Were there constant problems between him and Paul E? The first year or two were fine, as they’d settle things peacefully at first. Once the company started growing, they started arguing a lot behind closed doors. The booking was fine but the actual business end was where the arguments started. Paul E didn’t know as much as him about the business world, so that’s where a lot of problems started. Paul didn’t handle any part of the business side of the promotion until he bought Tod out.
Did Paul E almost quit at one point when he was a part owner? No, it’s not true. Paul became a part owner after he worked for the company two and a half years without pay.
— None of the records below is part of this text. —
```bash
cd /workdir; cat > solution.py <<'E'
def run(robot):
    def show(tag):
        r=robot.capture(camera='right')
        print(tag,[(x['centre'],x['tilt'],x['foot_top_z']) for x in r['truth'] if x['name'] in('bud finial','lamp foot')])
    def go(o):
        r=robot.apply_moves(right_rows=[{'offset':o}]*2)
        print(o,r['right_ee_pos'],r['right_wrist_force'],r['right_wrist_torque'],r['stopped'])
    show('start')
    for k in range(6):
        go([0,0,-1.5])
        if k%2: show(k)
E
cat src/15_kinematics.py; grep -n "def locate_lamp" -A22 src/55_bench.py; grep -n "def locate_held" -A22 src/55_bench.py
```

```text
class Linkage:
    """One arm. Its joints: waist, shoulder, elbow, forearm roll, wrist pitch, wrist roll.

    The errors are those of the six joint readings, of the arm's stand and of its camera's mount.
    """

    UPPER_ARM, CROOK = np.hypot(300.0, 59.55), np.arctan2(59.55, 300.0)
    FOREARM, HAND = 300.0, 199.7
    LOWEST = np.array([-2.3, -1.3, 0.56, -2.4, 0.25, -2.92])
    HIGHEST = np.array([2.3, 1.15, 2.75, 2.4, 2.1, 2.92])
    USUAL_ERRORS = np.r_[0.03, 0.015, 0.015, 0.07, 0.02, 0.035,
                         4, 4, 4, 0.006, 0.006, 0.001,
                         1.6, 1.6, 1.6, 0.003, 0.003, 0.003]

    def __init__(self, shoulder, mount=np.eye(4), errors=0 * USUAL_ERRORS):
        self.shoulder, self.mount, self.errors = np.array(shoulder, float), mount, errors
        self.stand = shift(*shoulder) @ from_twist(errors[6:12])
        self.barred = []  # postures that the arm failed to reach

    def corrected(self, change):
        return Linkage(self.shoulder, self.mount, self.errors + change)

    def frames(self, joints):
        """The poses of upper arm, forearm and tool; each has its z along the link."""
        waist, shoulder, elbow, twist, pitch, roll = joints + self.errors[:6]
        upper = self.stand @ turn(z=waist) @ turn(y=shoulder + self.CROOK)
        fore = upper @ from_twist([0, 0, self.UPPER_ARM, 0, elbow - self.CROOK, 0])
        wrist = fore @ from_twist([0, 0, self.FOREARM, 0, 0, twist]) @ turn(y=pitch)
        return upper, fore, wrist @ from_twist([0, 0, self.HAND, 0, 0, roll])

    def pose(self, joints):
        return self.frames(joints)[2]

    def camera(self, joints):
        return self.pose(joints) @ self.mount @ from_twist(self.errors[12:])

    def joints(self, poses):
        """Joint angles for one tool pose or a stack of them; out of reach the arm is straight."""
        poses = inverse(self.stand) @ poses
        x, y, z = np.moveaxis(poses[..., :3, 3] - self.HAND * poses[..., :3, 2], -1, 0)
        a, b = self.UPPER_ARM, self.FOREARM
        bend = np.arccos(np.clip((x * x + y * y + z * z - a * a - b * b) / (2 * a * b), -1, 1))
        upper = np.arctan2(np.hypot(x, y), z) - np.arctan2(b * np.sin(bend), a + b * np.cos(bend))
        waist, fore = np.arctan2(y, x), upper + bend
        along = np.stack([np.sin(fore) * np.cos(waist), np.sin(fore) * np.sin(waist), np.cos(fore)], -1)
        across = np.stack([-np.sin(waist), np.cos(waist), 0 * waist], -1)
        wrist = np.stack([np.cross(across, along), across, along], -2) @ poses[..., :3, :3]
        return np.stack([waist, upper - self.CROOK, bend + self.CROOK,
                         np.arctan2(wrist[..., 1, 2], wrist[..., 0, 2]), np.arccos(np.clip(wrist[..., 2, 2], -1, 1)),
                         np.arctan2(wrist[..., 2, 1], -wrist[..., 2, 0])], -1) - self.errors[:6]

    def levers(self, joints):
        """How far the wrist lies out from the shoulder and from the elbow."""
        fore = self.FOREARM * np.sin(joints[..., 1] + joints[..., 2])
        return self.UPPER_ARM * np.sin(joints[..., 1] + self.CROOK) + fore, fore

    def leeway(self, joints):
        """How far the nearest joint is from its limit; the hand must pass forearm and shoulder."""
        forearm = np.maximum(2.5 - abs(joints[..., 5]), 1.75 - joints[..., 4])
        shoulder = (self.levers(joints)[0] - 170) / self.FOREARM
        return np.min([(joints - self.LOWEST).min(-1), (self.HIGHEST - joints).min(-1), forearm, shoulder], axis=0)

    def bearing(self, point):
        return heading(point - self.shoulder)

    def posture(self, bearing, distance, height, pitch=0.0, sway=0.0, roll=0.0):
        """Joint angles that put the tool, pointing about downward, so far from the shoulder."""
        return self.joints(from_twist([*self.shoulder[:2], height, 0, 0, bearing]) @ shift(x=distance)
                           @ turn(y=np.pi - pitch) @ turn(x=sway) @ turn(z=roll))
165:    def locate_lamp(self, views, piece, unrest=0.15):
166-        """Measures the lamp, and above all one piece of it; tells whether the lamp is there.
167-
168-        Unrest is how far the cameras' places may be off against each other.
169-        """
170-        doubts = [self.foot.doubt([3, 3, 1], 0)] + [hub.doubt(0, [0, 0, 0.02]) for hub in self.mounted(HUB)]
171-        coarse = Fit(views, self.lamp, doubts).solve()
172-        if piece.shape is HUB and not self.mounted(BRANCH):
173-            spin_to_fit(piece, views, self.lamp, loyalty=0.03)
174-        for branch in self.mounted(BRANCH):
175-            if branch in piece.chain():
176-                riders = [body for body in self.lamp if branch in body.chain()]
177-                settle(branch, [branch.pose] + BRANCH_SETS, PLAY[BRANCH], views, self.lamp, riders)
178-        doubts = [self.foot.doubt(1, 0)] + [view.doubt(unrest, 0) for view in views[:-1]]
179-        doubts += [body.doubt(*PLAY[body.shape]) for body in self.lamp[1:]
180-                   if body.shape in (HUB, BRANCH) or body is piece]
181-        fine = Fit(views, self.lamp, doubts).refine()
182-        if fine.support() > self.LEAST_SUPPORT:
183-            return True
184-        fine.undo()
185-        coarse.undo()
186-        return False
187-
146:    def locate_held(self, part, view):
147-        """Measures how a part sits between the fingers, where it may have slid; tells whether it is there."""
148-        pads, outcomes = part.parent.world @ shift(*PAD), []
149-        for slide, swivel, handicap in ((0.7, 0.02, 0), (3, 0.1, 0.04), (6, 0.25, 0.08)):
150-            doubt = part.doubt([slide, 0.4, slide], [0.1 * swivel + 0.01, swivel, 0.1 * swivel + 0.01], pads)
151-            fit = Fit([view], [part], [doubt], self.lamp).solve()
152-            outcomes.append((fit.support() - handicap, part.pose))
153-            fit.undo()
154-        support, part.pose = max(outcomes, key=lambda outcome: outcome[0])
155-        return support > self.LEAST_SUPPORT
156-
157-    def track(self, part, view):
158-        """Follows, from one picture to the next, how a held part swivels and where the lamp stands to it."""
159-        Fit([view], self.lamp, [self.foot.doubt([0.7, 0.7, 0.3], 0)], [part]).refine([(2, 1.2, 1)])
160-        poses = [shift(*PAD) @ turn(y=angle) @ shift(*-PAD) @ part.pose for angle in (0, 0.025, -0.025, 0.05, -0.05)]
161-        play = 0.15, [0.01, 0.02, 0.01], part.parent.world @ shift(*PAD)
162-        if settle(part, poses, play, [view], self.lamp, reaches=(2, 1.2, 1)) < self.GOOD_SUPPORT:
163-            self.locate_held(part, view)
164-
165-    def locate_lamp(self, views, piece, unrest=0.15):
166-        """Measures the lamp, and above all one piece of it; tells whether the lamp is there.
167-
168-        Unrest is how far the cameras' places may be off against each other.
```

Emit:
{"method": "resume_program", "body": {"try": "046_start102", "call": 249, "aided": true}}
Paul wanted a share of the profits if the company ever became profitable so Tod gave him 49% of the company in lieu of his back pay.
Was there a time when he didn’t trust Paul? There were parts of him that he wouldn’t trust. He knew Paul wouldn’t steal from him but that he was untrustworthy in other ways. He then starts talking about Paul E’s personal demons and that Paul had a problem with making promises and not fulfilling them.
Did he get to a point when he realized he lost too much money in ECW? He always thought there was a light at the end of the tunnel instead of a subway train. He ended up making an exit strategy where he ended up selling the company for enough that he ended up breaking even on the deal.
Feuding with Fonzie- People bought Fonzie as a member of the Pennsylvania Athletic Commission whenever he would try to mess with the ECW shows, not realizing that it was booked like that. “There were people with baseball bats outside the building at 2AM waiting to kill Fonzie.” They still believed that he was a state official even months after working angles in the company. They would just go out and beat the shit out of each other because Tod didn’t know how to throw a worked punch.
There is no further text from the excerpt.